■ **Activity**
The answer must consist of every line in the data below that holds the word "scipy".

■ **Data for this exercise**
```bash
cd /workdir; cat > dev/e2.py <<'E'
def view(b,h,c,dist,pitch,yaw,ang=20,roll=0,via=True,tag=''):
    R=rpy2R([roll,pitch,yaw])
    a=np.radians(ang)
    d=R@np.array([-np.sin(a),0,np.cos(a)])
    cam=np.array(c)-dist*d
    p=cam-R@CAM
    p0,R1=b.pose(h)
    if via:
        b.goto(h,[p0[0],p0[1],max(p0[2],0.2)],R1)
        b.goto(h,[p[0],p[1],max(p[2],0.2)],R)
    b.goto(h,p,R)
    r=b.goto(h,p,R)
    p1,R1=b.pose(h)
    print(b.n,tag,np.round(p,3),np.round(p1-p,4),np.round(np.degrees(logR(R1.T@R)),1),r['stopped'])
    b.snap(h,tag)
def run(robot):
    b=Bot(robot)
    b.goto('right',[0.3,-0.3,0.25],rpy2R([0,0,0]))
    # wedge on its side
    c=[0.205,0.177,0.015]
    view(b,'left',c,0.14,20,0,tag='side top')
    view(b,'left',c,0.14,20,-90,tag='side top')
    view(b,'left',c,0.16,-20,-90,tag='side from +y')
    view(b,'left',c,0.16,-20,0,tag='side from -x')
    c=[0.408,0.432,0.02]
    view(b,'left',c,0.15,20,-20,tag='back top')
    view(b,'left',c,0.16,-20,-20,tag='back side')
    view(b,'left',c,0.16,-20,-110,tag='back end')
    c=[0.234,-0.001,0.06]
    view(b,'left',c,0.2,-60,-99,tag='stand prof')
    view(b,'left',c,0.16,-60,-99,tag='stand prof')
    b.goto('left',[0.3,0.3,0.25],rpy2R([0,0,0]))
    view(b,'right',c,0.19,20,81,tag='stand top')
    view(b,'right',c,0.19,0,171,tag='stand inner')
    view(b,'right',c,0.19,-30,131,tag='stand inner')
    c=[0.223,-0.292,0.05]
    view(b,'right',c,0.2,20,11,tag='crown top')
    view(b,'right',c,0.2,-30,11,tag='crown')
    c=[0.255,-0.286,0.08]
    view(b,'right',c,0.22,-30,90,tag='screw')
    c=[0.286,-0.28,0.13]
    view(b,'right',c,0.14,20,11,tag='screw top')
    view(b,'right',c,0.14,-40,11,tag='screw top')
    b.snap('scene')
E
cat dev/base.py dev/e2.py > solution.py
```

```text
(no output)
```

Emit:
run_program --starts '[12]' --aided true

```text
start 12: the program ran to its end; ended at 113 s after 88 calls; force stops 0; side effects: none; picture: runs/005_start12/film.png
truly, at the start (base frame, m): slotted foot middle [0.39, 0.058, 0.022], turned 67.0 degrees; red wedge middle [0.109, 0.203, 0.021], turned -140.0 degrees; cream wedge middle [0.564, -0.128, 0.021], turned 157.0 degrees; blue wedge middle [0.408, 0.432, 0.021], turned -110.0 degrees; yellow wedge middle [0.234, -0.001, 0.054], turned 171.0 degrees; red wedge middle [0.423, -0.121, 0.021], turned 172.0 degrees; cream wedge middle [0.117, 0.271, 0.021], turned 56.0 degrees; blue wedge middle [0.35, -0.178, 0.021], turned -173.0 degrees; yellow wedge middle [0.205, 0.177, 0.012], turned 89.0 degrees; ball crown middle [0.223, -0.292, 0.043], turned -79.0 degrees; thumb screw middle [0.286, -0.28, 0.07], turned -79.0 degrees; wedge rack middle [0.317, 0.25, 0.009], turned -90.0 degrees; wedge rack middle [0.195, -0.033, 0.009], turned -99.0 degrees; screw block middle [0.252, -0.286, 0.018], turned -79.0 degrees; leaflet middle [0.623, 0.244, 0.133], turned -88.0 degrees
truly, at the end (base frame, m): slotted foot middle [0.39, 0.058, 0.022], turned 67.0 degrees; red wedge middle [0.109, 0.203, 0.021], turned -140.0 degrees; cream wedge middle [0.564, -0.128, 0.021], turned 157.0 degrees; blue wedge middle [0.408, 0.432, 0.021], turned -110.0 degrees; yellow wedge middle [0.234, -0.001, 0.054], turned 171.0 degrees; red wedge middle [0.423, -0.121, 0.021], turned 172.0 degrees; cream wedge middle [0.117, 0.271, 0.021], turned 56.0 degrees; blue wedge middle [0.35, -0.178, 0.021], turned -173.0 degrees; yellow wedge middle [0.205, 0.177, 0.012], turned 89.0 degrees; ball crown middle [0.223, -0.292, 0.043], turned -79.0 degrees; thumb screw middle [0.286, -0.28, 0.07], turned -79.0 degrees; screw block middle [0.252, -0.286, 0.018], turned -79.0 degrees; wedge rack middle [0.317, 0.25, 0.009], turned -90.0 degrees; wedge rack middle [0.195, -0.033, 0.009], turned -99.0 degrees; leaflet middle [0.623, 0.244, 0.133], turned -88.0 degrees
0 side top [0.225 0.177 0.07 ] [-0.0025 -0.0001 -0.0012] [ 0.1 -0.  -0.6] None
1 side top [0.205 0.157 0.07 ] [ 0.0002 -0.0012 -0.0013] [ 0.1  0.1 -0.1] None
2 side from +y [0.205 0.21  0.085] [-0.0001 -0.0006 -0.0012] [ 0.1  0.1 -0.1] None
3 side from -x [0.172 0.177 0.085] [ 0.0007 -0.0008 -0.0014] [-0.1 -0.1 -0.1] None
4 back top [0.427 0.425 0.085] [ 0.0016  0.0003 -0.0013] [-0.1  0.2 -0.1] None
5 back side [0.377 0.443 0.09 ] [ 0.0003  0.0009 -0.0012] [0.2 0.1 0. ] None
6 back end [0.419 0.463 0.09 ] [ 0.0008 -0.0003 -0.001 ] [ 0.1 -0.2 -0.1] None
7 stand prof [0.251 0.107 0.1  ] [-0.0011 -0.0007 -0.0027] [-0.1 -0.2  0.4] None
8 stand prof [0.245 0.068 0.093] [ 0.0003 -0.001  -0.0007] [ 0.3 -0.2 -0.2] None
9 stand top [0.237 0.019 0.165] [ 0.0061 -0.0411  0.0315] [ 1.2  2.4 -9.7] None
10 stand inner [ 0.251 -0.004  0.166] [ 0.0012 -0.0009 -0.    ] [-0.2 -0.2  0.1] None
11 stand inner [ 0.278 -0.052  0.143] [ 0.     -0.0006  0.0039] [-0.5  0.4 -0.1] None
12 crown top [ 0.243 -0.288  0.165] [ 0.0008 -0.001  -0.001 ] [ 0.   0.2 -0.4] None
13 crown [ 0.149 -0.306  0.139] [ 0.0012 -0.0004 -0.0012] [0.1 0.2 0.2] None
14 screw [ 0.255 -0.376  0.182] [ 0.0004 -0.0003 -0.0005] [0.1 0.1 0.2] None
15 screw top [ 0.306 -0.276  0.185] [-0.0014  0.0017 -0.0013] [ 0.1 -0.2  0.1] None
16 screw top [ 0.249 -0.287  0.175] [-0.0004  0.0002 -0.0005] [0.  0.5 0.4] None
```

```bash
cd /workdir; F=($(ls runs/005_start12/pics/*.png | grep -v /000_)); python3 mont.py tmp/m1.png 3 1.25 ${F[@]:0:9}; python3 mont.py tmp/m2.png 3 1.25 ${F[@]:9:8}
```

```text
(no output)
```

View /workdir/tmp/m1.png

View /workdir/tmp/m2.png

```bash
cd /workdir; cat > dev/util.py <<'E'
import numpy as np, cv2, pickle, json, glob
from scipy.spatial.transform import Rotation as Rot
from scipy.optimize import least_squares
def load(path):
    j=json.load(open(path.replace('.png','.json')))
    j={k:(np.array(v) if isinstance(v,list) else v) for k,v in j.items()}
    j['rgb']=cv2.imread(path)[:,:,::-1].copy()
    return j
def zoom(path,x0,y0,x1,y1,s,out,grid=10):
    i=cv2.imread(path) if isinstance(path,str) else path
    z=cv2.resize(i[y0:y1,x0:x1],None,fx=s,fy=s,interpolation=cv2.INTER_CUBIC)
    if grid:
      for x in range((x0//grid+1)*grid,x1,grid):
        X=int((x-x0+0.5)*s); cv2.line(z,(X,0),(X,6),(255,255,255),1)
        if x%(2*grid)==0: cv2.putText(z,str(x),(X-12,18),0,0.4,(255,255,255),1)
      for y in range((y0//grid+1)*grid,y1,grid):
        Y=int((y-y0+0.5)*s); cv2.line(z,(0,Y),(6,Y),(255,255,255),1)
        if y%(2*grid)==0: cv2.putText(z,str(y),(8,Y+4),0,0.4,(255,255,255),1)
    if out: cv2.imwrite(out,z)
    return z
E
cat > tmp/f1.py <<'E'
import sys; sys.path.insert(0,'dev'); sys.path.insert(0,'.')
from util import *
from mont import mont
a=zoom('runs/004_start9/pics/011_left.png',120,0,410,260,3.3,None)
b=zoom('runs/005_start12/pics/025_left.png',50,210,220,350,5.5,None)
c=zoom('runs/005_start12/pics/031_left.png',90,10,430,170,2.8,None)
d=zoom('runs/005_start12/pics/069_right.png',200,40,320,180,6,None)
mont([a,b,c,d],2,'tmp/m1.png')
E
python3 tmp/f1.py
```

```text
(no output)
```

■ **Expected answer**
from scipy.spatial.transform import Rotation as Rot
from scipy.optimize import least_squares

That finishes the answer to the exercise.